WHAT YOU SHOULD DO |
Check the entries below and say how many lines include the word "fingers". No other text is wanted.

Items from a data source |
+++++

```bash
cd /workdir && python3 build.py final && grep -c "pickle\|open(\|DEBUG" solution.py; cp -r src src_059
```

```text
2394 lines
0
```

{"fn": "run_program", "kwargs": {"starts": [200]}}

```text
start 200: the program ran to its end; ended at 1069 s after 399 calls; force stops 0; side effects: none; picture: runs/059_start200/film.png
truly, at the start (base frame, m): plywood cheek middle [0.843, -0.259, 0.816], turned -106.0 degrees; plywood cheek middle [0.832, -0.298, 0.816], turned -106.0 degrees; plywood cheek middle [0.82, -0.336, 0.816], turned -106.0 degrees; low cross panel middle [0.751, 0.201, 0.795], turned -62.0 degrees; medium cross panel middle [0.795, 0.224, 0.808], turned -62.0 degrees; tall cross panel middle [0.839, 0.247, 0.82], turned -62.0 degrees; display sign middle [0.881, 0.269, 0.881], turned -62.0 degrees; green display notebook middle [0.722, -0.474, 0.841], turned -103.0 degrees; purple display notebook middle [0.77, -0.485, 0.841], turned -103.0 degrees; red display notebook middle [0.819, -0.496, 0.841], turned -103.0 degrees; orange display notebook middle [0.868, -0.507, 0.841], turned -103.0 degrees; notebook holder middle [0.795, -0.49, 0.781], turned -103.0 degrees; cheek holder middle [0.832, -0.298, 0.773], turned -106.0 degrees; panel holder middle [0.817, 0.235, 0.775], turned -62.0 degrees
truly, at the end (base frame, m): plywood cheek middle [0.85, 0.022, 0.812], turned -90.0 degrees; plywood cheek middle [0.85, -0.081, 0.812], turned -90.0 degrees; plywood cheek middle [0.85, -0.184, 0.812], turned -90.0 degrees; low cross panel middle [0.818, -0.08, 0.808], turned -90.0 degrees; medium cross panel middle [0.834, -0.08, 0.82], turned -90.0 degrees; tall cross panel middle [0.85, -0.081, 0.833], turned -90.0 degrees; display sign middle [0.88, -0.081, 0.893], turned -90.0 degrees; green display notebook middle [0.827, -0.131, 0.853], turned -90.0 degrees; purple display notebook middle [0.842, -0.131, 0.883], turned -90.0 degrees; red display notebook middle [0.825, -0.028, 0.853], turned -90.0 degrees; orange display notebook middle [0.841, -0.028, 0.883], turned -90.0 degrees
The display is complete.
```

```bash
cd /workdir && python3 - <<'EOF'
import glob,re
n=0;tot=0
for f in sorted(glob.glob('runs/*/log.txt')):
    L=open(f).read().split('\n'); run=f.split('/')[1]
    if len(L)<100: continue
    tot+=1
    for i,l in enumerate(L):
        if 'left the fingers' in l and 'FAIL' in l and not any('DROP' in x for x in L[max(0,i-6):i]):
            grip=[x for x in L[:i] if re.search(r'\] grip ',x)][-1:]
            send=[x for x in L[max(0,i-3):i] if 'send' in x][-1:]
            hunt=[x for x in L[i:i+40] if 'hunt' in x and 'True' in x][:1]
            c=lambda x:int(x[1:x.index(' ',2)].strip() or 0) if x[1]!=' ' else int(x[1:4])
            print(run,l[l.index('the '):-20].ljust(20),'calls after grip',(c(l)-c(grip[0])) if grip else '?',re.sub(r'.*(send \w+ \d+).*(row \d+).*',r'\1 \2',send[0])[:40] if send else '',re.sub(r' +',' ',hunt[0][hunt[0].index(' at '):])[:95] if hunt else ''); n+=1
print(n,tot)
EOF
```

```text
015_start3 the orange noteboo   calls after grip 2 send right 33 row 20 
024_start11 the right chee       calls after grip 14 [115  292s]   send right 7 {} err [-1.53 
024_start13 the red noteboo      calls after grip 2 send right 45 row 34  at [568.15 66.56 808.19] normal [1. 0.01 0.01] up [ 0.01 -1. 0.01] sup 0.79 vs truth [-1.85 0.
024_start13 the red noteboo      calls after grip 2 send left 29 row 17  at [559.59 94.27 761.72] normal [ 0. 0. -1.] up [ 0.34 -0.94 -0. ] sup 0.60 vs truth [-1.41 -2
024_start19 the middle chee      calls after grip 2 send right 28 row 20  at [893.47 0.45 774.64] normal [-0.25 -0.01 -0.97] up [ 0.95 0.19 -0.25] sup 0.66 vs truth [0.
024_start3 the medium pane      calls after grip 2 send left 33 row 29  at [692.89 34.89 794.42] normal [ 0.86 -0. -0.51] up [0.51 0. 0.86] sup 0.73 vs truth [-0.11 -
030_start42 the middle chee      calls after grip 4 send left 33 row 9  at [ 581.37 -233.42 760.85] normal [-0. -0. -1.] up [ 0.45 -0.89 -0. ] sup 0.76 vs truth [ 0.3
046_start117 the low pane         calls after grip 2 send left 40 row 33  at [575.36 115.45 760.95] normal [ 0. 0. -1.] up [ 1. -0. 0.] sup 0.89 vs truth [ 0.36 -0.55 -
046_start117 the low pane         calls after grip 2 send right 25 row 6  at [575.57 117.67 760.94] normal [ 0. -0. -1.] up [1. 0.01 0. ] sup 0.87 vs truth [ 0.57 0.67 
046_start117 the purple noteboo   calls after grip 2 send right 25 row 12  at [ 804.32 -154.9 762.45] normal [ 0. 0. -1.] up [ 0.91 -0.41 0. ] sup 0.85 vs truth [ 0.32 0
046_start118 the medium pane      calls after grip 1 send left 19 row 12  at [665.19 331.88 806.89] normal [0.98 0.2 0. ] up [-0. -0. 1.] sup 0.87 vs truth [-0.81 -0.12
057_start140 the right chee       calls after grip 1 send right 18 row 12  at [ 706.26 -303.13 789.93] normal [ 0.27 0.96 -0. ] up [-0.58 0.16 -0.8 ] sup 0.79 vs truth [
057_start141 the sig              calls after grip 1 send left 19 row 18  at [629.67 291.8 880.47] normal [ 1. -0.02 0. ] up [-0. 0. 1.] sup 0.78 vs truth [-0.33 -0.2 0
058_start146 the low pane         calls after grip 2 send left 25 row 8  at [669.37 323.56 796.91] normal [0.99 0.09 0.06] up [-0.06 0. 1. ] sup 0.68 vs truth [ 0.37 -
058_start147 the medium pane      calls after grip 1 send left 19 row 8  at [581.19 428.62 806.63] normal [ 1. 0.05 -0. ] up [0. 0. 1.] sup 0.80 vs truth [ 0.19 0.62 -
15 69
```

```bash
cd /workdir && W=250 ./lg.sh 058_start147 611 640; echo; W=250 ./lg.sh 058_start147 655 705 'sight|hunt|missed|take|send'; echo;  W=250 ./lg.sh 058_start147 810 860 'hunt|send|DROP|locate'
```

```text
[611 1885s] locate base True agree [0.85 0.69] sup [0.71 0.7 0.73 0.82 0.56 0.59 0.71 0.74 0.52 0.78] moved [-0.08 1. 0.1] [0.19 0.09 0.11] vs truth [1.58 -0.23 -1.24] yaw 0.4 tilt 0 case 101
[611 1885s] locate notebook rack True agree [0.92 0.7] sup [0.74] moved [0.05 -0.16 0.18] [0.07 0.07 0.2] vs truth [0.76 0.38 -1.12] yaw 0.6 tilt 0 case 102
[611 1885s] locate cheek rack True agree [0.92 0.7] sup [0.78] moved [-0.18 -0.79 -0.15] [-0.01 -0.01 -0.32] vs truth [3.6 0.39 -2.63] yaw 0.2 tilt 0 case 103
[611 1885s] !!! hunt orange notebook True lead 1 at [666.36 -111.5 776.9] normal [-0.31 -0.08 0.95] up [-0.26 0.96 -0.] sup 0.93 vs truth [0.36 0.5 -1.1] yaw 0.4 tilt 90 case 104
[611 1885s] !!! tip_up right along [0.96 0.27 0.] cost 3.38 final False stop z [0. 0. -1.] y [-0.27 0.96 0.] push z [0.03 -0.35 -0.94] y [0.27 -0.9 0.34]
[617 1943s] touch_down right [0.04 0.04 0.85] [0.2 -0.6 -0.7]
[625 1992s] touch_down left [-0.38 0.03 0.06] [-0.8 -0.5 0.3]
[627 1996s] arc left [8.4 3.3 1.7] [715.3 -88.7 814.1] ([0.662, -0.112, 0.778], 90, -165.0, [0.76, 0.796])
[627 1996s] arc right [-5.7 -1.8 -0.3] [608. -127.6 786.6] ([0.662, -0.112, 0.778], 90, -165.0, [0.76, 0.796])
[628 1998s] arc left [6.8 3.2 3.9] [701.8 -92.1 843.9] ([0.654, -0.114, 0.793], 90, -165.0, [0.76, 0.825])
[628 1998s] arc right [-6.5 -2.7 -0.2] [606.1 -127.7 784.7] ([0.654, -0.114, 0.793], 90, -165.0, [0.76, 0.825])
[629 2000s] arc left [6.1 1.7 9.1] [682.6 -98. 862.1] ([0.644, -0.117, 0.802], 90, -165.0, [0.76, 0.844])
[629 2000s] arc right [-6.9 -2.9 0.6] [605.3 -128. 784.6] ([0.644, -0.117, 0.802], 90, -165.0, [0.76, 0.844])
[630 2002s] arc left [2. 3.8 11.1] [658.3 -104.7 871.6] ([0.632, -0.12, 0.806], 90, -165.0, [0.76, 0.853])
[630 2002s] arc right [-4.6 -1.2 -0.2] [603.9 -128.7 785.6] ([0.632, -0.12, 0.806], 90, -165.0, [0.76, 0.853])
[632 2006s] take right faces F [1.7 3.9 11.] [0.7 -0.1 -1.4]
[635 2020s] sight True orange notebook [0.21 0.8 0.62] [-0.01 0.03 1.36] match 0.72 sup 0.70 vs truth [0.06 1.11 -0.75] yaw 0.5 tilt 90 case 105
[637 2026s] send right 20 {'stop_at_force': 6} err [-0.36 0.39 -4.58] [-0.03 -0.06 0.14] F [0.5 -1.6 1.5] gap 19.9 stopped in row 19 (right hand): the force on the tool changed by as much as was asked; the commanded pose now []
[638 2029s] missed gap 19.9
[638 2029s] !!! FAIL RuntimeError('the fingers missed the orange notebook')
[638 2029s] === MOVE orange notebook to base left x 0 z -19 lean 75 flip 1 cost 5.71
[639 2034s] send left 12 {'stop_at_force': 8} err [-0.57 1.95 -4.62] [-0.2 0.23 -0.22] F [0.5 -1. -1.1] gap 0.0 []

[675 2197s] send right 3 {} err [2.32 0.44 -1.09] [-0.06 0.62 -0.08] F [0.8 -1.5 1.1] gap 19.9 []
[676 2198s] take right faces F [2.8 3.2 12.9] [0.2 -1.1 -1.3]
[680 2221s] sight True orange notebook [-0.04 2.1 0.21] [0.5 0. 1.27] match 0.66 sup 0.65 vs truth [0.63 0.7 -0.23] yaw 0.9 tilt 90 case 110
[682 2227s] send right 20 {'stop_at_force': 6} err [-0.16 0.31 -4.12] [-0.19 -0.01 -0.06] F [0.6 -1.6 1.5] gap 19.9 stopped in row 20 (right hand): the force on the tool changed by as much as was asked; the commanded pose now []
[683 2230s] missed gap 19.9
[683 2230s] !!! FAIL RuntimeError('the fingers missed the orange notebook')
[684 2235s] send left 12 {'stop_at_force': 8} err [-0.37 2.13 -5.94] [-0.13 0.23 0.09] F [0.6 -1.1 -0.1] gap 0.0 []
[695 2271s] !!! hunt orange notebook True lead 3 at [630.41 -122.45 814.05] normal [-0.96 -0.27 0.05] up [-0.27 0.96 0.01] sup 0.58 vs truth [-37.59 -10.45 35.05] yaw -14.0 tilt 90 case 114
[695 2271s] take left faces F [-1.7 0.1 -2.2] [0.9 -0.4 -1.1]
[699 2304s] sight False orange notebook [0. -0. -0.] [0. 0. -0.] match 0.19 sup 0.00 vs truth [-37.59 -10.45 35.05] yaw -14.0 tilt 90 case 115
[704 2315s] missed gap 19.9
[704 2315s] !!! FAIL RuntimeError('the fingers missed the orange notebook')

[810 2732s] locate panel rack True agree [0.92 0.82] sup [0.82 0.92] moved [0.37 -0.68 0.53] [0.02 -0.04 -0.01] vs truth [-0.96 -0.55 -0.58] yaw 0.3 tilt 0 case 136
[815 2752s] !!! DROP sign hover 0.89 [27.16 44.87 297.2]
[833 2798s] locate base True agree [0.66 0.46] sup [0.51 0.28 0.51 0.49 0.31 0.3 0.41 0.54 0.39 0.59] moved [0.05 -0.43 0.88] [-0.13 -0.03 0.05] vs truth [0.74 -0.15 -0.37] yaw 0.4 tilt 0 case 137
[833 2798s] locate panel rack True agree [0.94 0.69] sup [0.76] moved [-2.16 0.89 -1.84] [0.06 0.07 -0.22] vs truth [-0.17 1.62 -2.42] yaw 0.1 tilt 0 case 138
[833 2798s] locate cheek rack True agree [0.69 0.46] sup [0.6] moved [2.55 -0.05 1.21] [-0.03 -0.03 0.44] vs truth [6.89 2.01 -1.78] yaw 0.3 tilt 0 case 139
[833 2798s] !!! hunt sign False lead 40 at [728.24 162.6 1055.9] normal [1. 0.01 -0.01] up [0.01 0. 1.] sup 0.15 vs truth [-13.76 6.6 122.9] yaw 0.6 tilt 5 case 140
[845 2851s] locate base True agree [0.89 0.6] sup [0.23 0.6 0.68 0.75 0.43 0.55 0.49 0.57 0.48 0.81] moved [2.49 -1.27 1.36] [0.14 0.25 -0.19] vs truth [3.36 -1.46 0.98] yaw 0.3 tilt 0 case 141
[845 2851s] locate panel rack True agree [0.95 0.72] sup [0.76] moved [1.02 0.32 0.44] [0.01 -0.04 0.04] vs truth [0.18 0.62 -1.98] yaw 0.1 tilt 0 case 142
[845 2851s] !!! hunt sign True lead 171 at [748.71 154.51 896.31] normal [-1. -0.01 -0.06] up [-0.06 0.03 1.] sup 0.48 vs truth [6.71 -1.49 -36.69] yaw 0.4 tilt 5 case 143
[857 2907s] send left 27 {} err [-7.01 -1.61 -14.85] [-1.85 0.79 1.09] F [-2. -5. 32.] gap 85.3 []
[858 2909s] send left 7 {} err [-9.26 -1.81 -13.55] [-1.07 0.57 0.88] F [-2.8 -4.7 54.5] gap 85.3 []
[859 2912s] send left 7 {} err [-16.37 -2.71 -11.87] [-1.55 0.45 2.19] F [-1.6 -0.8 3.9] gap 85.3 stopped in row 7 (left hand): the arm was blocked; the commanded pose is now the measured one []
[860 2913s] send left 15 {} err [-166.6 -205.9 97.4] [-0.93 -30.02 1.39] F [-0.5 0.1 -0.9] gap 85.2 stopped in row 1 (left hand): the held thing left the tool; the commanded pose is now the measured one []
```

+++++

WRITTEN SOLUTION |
4